Siapa Menyatukan Nusantara?
Teori “lapis budaya”, misalnya, pernah diungkap oleh Pendeta Dr. Eka Darmaputera, dalam disertasi doktornya yang berjudul Pancasila and the Search for Identity and Modernity, di Ph.D. Joint Graduate Program Boston and Andover Newton Theological School,
tahun 1982. Eka menyebutkan adanya tiga lapisan budaya di Indonesia,
yaitu Indonesia asli, India, dan Islam. Tentang lapisan asli Indoenesia,
Eka menyimpulkan:
“Lapisan
asli Indonesia merupakan sesuatu yang amat sulit, bila tidak dapat
dikatakan mustahil, untuk dijabarkan dengan lengkap dan pasti.
Kesepakatan yang ada ialah, bahwa sebelum datangnya peradaban India ke
Indonesia, ia telah mencapai tingkat kebudayaan yang relatif tinggi dan
berakar cukup dalam. Secara umum, lapisan ini dapat digambarkan sebagai
berikut: dasar peradabannya adalah pertanian (sawah dan ladang);
struktur sosialnya adalah desa; kepercayaan agamaniahnya adalah
animisme; …” (Eka Darmaputera, Pancasila: Identitas dan Modernitas (Jakarta: Badan Penerbit Kristen Gunung Mulia, 1997).
Upaya
untuk mengaitkan Indonesia dengan budaya asli pernah ditentang keras
oleh Prof. Sutan Takdir Alisyahbana. Tapi, tokoh Pujangga Baru ini
justru mengajak bangsa Indonesia untuk menengok ke Barat: “Dan
sekarang ini tiba waktunya kita mengarahkan mata kita ke Barat.” Namun,
Takdir menepis tuduhan bahwa ia mengarahkan Indonesia agar membebek
pada Barat. Katanya: “Saya tidak pernah berkata, bahwa generasi baru
tidak usah tahu kebudayaan lama. Saya hanya berkata, bahwa generasi baru
harus bebas, jangan terikat kepada kebudayaan lama.” (Lihat, buku Polemik Kebudayaan (Jakarta: Pustaka Jaya, 1977, cet.ke-3).
Upaya
untuk membangun citra bahwa Indonesia mengalami zaman kejayaan saat
berada di zaman pra-Islam, secara sistematis dikembangkan oleh para
orientalis. T. Ceyler Young, seorang orientalis membuat pengakuan: “Di
setiap negara yang kami masuki, kami gali tanahnya untuk membongkar
peradaban-peradaban sebelum Islam. Tujuan kami bukanlah untuk
mengembalikan umat Islam kepada akidah-akidah sebelum Islam tapi
cukuplah bagi kami membuat mereka terombang-ambing antara memilih Islam
atau peradaban-peradaban lama tersebut”. (Muhammad Quthb, Perlukah Menulis Ulang Sejarah Islam, (Jakarta: Gema Insani Press, 1995).

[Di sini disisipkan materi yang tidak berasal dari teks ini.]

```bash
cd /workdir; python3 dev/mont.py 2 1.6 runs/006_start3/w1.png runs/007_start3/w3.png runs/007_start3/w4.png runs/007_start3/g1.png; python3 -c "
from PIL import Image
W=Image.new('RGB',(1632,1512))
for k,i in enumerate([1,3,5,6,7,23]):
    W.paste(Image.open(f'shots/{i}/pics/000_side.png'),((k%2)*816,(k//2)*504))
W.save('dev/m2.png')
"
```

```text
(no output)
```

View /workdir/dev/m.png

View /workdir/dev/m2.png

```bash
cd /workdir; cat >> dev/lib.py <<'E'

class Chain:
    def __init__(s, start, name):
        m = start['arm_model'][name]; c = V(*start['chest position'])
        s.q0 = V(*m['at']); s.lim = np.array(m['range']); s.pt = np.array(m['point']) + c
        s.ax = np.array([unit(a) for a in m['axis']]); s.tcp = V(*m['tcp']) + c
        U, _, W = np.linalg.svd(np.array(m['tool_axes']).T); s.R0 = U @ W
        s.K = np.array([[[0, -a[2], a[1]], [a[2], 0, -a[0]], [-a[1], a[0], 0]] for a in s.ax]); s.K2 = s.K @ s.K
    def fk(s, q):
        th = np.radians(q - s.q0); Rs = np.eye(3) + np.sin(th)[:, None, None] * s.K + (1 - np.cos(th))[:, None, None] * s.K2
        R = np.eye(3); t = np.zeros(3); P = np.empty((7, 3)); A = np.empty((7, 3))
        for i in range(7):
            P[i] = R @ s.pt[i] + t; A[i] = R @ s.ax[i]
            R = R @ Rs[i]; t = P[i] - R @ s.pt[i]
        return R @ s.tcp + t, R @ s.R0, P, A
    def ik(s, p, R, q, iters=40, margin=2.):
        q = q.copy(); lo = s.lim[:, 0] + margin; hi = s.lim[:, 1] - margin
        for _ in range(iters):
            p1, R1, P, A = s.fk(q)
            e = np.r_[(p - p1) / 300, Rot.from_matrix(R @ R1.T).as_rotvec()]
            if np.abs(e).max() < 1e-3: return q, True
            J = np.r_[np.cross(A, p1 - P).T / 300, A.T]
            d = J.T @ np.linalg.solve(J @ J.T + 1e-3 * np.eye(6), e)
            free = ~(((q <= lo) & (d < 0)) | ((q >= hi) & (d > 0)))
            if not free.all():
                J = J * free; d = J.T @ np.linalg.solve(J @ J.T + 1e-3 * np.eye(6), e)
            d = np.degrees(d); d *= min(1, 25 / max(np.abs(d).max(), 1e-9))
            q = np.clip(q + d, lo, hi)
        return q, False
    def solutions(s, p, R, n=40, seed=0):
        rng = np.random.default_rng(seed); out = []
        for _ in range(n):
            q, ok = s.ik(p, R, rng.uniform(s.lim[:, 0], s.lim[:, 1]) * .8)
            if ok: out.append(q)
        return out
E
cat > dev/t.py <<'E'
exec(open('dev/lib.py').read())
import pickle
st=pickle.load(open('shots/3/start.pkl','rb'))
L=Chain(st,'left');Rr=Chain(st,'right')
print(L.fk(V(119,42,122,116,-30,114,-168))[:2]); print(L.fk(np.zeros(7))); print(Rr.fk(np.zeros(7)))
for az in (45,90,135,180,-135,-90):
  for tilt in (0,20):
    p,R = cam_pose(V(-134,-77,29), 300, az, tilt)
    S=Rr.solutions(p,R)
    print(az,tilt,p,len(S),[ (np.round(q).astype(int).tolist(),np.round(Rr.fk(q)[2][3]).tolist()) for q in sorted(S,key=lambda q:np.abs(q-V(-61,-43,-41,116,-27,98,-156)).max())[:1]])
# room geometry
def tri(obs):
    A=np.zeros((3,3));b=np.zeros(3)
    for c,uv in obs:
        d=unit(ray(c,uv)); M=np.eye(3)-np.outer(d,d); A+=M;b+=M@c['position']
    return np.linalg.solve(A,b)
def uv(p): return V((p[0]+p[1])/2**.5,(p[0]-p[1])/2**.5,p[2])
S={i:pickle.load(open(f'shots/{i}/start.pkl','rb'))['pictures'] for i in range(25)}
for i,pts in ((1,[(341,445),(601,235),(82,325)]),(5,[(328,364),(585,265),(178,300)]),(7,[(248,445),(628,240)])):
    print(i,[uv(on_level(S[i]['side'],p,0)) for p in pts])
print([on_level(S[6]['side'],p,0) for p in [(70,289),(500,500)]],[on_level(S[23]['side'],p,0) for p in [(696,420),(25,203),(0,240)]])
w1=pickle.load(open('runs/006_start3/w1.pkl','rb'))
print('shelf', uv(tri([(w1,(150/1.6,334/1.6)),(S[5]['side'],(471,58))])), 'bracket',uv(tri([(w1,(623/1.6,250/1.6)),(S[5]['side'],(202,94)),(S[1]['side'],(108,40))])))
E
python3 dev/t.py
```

Mohammad Natsir, seorang pahlawan nasional, menyebut upaya mengecilkan peran Islam dalam sejarah Indonesia sebagai sebuah bentuk ”nativisasi”. Sejak
usia dini, anak-anak Muslim Indonesia sudah dicekoki dengan ajaran
sejarah, bahwa Indonesia pernah jaya di bawah Kerajaan Majapahit. Lalu,
datanglah kerajaan Islam, bernama Kerajaan Demak, menghancurkan kejayaan
Hindu tersebut. Jadi, seolah-olah hendak ditanamkan pada para siswa,
bahwa kedatangan Islam tidak membangun kejayaan Indonesia, tetapi justru
menghancurkan kejayaannya. Islam tidak pernah menjadi pemersatu bangsa.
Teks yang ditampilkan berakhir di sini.